The White House’s top national security adviser, Robert O’Brien, tested positive for COVID-19, according to a statement from the White House.
O’Brien, 54, “has mild symptoms and has been self-isolating and working from a secure location off site,” a White House spokesperson said on Monday.
The statement added that “there is no risk of exposure” to President Donald Trump and Vice President Mike Pence, adding that the “work of the National Security Council continues uninterrupted.”
O'Brien had recently traveled to France to meet with President Emmanuel Macron, and he was also at a family gathering in recent days. His office in the White House is near the Oval Office and the vice president’s West Wing office.
Two Secret Service members also reportedly contacted the virus after a Trump campaign event in Tulsa, Oklahoma, in June.
The incident comes as infections and deaths continue to rise in some U.S. states. Last week, Trump resumed regular briefings with reporters about the pandemic.
So far, more than 4 million cases of the CCP virus—which emerged in Wuhan, China, late last year—have been confirmed in the United States along with more than 140,000 deaths, according to data from Johns Hopkins University in Baltimore, Maryland.

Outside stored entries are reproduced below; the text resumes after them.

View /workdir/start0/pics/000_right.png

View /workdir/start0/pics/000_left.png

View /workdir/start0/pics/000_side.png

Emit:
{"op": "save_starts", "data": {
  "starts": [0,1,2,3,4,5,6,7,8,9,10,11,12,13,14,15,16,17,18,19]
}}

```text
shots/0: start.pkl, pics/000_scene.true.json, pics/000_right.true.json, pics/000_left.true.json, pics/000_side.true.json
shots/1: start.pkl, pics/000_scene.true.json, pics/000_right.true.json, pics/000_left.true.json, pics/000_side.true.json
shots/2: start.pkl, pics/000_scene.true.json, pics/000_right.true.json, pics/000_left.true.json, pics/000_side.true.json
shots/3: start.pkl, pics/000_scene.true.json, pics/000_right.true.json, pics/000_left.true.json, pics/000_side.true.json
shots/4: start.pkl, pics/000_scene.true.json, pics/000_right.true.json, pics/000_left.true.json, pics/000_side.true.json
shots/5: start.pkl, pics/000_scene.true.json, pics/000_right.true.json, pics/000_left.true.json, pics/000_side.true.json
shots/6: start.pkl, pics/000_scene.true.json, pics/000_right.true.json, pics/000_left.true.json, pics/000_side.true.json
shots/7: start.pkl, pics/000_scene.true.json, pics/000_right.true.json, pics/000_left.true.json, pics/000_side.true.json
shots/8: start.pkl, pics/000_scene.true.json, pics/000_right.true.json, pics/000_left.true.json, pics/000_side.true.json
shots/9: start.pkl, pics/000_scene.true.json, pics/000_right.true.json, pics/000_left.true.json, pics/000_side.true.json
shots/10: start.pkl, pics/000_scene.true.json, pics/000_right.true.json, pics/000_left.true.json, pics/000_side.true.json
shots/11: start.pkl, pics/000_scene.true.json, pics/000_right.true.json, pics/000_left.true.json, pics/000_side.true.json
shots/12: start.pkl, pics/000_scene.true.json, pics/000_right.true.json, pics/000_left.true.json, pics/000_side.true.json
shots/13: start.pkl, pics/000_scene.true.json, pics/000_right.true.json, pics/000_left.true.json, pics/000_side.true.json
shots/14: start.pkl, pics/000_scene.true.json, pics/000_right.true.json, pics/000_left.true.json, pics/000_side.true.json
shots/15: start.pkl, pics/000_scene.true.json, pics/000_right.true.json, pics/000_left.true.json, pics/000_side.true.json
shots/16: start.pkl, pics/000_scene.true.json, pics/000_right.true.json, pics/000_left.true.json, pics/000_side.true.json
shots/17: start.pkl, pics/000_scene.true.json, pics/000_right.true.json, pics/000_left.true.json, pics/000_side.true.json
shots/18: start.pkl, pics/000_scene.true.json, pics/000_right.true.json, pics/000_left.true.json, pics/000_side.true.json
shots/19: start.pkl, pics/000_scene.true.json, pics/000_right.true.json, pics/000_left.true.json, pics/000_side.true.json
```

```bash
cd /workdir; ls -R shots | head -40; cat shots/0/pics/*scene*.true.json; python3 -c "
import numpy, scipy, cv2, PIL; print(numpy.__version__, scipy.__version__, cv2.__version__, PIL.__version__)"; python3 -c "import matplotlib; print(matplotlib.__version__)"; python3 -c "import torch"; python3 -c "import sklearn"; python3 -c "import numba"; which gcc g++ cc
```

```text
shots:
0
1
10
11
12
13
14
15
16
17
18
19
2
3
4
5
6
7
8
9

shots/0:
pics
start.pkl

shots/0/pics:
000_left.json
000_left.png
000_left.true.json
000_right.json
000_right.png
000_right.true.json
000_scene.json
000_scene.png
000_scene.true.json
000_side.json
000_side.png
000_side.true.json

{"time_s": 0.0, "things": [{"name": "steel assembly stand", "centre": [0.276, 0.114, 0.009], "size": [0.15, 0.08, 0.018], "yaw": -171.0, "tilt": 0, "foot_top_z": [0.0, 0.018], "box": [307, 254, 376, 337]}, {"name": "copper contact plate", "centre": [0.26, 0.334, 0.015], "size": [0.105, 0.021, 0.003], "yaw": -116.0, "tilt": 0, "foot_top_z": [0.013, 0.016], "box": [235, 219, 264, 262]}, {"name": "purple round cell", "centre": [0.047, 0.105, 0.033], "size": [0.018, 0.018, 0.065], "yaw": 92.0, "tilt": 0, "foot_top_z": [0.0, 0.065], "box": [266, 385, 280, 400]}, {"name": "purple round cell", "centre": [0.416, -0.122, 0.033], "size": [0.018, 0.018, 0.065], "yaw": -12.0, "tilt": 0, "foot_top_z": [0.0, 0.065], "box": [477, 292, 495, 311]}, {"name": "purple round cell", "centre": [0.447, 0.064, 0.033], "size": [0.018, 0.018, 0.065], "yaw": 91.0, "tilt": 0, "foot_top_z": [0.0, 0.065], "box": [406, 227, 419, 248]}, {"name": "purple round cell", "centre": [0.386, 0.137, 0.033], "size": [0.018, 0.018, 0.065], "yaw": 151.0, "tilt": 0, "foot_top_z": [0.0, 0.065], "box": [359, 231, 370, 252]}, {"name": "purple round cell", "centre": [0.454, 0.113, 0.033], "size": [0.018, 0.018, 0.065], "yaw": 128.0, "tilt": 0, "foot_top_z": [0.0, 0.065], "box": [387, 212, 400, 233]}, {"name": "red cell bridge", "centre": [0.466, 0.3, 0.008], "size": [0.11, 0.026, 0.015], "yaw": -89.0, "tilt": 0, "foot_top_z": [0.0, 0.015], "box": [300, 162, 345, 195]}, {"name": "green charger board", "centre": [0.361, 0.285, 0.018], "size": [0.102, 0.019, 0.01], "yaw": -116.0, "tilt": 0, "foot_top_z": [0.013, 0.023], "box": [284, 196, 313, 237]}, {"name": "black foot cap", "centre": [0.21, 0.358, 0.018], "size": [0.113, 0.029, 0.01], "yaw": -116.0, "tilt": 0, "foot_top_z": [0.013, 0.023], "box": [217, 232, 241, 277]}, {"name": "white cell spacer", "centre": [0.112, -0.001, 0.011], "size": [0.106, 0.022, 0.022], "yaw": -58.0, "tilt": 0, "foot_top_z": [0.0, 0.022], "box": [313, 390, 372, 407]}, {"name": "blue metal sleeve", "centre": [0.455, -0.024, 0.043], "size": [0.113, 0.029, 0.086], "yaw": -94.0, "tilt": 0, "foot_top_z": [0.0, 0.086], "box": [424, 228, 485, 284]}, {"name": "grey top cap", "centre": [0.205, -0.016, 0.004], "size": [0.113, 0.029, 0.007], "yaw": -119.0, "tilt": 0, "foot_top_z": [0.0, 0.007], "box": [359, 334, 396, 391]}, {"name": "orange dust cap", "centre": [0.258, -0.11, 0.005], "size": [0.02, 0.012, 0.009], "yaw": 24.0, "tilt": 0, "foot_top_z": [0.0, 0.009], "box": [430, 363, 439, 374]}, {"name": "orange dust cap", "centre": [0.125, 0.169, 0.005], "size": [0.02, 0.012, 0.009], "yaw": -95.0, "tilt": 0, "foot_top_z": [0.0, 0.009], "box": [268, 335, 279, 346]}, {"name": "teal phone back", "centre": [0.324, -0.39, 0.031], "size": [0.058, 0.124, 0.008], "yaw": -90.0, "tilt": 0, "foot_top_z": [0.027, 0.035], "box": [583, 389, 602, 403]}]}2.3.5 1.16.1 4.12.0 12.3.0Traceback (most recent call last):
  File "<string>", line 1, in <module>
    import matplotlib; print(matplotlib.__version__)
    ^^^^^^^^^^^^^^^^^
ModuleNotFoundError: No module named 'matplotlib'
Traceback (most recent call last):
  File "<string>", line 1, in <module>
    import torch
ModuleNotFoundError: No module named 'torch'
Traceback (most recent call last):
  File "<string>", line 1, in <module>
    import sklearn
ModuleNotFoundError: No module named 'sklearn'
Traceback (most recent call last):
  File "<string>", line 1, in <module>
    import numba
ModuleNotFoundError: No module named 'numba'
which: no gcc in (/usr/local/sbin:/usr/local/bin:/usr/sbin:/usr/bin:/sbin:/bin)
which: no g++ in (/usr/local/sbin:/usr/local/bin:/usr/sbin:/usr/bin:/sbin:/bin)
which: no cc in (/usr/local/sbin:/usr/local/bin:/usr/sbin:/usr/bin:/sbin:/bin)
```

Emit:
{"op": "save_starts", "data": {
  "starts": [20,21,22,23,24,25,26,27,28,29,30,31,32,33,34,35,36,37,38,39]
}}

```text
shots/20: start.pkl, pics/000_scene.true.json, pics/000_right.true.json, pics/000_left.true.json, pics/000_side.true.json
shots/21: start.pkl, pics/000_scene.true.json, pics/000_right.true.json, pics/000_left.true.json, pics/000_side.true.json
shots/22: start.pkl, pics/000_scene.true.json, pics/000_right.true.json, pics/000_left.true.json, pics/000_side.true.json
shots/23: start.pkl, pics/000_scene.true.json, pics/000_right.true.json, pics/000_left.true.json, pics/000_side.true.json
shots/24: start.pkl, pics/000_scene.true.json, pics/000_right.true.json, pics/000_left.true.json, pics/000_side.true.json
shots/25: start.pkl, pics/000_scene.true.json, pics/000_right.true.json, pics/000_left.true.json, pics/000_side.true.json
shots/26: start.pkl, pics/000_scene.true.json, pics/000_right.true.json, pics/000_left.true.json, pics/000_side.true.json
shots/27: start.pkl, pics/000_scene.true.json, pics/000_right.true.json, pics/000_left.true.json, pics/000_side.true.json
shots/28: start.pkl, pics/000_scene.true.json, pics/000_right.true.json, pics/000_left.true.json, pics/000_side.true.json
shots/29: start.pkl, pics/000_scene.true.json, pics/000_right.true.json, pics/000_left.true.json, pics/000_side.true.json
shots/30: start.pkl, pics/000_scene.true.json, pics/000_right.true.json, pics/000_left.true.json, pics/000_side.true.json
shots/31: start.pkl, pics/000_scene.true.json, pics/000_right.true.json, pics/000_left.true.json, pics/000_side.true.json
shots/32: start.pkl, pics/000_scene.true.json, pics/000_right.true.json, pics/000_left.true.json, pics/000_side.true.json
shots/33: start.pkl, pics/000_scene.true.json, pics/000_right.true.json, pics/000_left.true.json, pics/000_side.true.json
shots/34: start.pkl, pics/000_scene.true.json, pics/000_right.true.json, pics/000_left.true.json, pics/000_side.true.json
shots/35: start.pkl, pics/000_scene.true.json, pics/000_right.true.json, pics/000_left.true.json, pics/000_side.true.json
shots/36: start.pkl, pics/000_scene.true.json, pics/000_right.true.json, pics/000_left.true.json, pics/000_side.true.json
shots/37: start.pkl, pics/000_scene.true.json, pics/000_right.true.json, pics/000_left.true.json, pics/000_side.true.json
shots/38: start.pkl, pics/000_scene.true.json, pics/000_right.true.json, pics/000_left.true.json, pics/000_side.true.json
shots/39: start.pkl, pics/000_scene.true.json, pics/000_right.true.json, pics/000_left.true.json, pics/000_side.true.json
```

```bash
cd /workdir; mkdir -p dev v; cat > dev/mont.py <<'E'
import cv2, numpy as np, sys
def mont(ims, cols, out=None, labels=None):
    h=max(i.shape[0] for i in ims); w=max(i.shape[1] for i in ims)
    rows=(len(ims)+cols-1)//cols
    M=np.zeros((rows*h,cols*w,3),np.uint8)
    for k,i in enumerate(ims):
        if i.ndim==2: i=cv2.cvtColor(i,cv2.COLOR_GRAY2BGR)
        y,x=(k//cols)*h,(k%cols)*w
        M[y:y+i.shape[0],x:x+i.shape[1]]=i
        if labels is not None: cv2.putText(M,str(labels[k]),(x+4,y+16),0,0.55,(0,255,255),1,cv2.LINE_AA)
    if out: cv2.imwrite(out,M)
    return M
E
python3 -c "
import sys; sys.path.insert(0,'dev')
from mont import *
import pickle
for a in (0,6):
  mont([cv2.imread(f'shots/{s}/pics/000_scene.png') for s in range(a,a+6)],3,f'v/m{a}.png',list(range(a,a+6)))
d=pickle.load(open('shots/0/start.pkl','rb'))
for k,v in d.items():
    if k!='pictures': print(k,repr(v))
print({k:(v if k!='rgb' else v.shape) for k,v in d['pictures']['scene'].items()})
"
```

Trump also called off the Republican National Convention that was slated to be held in Jacksonville, Florida, in August over the CCP virus.
The president also began promoting the use of masks and posted a photo of himself wearing one on Twitter this month.
Trump hired O'Brien, a former lawyer and hostage negotiator, as the National Security Adviser about a week after John Bolton left the administration in the midst of disagreements on various foreign policy issues.